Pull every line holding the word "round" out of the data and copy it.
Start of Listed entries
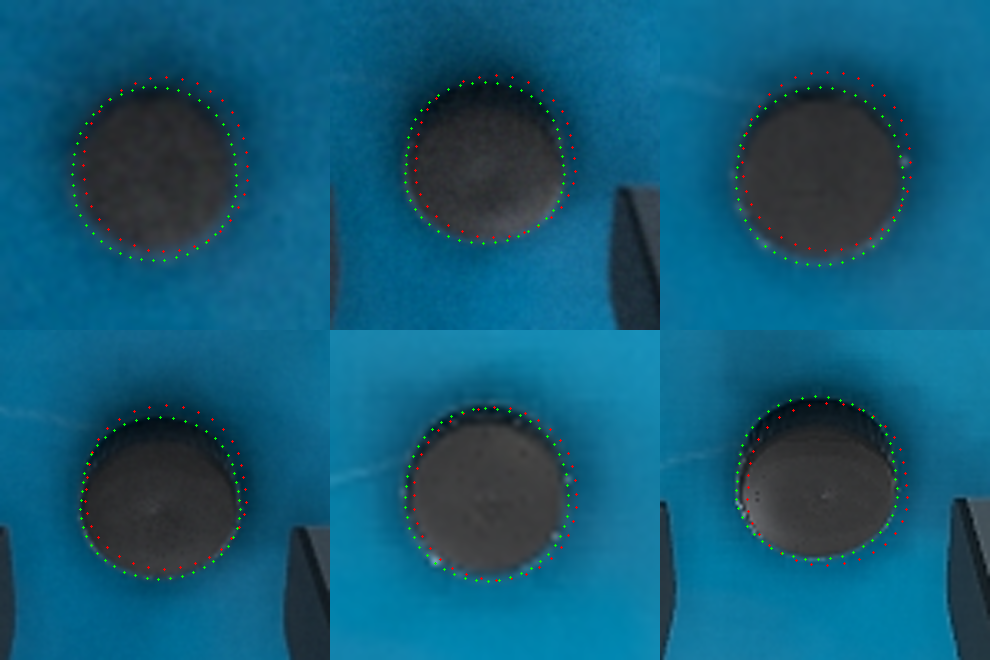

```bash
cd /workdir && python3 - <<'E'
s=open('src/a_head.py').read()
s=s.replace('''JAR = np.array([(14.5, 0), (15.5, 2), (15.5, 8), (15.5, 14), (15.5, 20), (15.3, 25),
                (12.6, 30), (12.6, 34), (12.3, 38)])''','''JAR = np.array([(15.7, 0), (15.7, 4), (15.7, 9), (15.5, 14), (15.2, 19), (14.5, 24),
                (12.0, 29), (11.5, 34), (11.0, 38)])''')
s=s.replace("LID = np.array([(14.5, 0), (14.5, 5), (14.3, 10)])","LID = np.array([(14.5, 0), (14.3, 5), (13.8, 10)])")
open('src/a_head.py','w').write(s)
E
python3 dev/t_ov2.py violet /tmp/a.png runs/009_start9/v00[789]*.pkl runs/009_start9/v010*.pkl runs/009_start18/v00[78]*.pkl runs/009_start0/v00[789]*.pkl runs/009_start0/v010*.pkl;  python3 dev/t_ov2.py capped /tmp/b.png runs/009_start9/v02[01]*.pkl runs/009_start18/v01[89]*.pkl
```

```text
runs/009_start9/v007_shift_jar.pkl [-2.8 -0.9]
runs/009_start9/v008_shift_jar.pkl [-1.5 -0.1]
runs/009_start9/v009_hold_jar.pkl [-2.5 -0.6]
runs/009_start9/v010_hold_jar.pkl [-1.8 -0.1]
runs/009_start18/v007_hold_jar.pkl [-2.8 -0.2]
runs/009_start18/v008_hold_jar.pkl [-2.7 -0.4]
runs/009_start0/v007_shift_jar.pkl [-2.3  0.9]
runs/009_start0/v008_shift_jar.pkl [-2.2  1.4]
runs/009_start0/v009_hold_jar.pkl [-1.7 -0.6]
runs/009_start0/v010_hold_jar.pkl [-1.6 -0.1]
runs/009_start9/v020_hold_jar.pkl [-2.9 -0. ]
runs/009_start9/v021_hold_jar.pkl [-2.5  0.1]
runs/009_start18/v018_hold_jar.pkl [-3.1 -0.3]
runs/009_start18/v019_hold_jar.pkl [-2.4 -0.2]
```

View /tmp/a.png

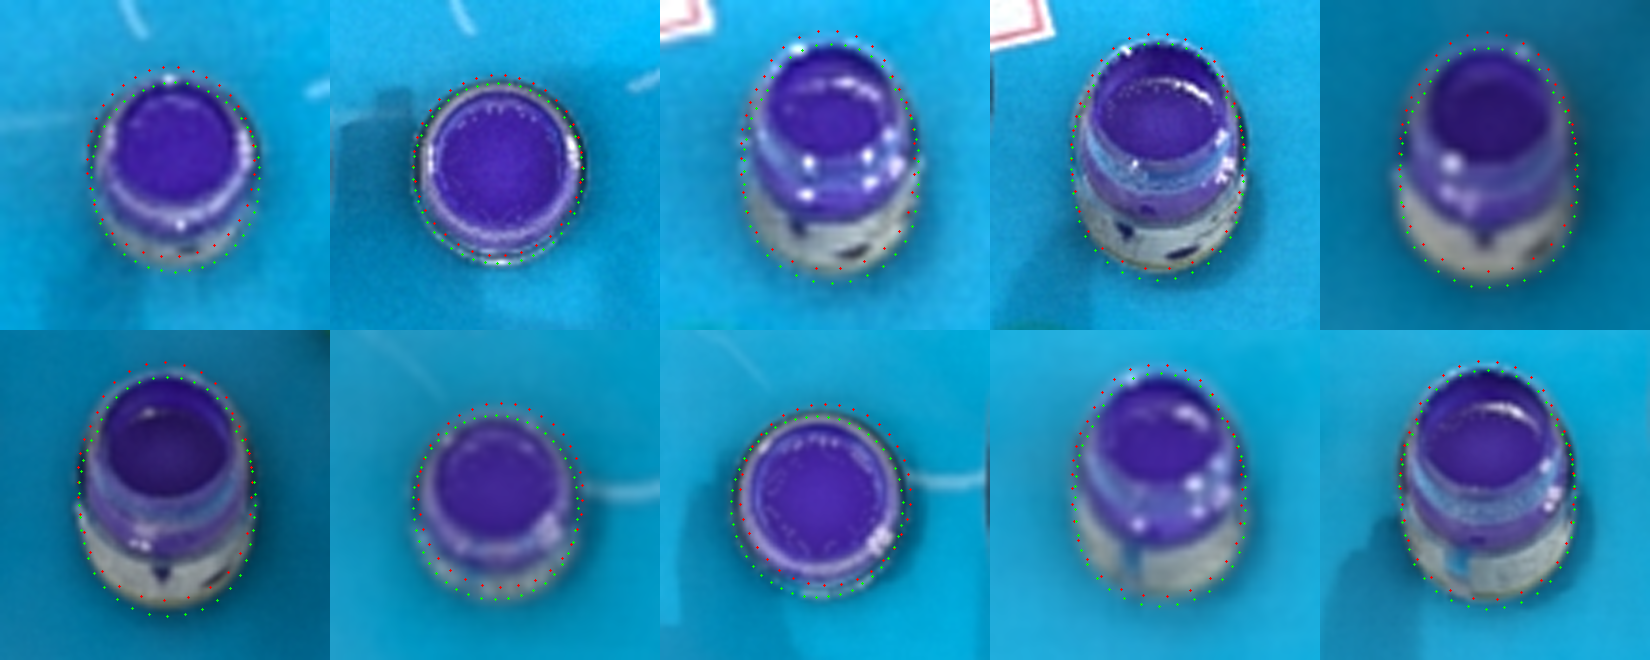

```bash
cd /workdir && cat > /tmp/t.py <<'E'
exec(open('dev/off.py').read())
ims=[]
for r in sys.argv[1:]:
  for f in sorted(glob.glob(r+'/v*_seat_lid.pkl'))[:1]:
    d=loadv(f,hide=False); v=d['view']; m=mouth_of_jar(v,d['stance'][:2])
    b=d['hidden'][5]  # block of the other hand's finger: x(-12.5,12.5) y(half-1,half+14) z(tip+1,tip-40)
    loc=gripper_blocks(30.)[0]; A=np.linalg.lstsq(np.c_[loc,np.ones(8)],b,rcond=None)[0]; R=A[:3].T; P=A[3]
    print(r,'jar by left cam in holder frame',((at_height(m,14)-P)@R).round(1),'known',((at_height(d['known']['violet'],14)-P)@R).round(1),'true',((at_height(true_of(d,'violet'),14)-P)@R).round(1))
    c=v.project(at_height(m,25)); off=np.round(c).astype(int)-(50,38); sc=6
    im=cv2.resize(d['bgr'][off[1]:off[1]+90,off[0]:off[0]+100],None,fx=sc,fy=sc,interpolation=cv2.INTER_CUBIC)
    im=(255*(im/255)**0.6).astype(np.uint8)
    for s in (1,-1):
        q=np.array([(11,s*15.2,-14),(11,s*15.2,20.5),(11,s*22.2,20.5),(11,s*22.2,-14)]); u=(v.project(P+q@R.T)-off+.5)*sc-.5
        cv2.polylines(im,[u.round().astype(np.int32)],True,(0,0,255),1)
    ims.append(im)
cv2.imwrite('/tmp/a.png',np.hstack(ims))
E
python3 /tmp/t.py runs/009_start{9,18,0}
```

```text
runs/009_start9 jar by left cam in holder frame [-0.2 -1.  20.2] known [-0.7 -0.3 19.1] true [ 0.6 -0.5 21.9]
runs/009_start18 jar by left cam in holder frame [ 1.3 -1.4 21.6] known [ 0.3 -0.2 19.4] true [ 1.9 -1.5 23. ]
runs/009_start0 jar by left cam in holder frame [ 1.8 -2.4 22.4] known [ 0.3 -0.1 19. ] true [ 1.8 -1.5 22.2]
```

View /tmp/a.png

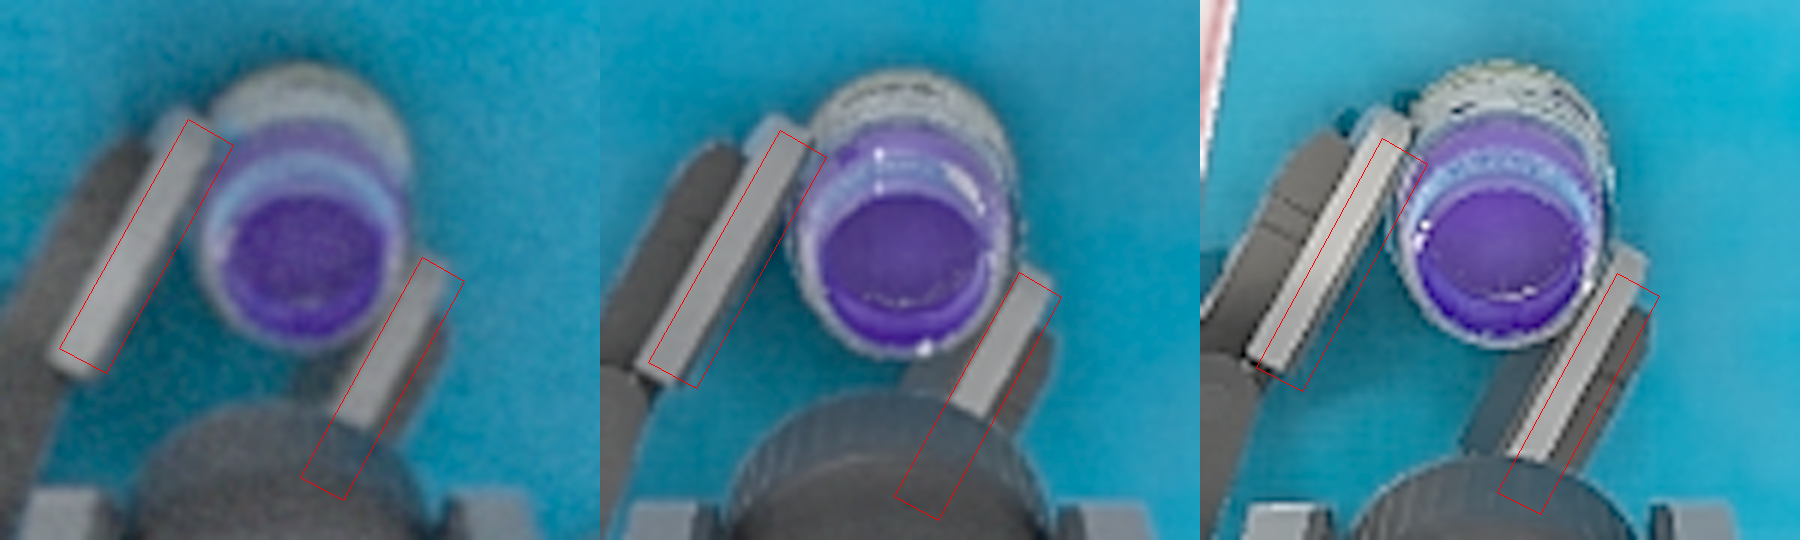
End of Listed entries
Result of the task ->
    print(r,'jar by left cam in holder frame',((at_height(m,14)-P)@R).round(1),'known',((at_height(d['known']['violet'],14)-P)@R).round(1),'true',((at_height(true_of(d,'violet'),14)-P)@R).round(1))
    c=v.project(at_height(m,25)); off=np.round(c).astype(int)-(50,38); sc=6
        cv2.polylines(im,[u.round().astype(np.int32)],True,(0,0,255),1)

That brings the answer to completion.